The primary reason I don't give any credence to claims that K is the best is that they are always devoid of specifics. Most importantly, the same assertion is made across decades even though performance in J, Dyalog, and NumPy has improved by leaps and bounds in the meantime—I participated in advances of 26% and 10% in overall Dyalog benchmarks in the last two major versions. Has K4 (the engine behind kdb and Q) kept pace? Maybe it's fallen behind since Arthur left but Shakti K is better? Which other array languages has the poster used? Doesn't matter—they are all the same but K is better.

A related theme I find is equivocating between different kinds of performance. I suspect that for interpreting scalar code K is faster than APL and J but slower than Javascript, and certainly any compiled language. For operations on arrays, maybe it beats Javascript and Java but loses to current Dyalog and tensor frameworks. Simple database queries, Shakti says it's faster than Spark and Postgres but is silent about newer in-memory databases. The most extreme K advocates sweep away all this complexity by comparing K to weaker contenders in each category. Just about any language can be "the best" with this approach.

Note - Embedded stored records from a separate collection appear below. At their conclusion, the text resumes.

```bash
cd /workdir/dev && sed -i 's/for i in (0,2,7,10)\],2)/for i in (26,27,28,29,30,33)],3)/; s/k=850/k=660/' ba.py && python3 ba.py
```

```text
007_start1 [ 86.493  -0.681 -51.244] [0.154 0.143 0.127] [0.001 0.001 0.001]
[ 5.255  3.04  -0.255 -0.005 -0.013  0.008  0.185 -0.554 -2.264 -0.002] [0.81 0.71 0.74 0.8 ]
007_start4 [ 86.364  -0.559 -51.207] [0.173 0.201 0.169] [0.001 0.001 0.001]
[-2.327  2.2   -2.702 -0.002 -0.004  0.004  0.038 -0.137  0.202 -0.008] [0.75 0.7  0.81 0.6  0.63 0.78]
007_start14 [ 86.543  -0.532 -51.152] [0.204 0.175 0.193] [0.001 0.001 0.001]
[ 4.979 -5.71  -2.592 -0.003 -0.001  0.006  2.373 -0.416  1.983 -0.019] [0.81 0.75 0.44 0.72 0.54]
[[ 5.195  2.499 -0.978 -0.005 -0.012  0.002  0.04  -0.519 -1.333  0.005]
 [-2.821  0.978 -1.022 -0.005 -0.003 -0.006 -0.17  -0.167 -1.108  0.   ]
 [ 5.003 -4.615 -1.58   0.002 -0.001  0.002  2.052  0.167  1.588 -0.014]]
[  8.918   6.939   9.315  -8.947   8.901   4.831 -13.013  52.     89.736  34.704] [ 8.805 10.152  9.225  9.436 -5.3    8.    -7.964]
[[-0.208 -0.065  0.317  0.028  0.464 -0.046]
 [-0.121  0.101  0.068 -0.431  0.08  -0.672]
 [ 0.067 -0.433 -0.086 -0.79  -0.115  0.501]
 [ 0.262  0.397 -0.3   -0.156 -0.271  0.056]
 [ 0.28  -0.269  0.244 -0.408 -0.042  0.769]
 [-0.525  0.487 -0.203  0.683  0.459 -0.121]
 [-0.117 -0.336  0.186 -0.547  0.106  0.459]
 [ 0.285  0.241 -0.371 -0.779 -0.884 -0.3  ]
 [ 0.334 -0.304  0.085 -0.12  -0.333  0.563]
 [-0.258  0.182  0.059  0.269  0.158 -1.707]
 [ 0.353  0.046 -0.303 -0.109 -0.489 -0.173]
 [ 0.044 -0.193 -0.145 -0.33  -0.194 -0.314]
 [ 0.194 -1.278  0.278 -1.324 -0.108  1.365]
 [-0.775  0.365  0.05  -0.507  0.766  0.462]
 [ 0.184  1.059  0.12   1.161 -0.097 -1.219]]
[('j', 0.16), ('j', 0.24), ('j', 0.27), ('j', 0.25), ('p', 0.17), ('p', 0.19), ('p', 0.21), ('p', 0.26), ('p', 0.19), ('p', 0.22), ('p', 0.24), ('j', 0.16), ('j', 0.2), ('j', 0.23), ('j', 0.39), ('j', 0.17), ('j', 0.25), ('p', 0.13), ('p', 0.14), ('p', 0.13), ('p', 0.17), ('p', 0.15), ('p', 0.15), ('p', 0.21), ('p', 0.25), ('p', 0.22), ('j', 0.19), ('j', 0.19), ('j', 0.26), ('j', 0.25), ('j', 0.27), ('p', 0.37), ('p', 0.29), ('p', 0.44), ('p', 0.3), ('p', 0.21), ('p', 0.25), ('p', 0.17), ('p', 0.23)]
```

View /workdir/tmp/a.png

Before getting into array-based versus scalar code, here's a simpler case. It's well known that K works on one list at a time, that is, if you have a matrix—in K, a list of lists—then applying an operation (say sum) to each row works on each one independently. If the rows are short then there's function overhead for each one. In APL, J, and BQN, the matrix is stored as one unit with a stride. The sum can use one metadata computation for all rows, and there's usually special code for many row-wise functions. I measured that Dyalog is 30 times faster than ngn/k to sum rows of a ten-million by three float (double) matrix, for one fairly representative example. It's fine to say—as many K-ers do—that these cases don't matter or can be avoided in practice; it's dishonest (or ignorant) to claim they don't exist.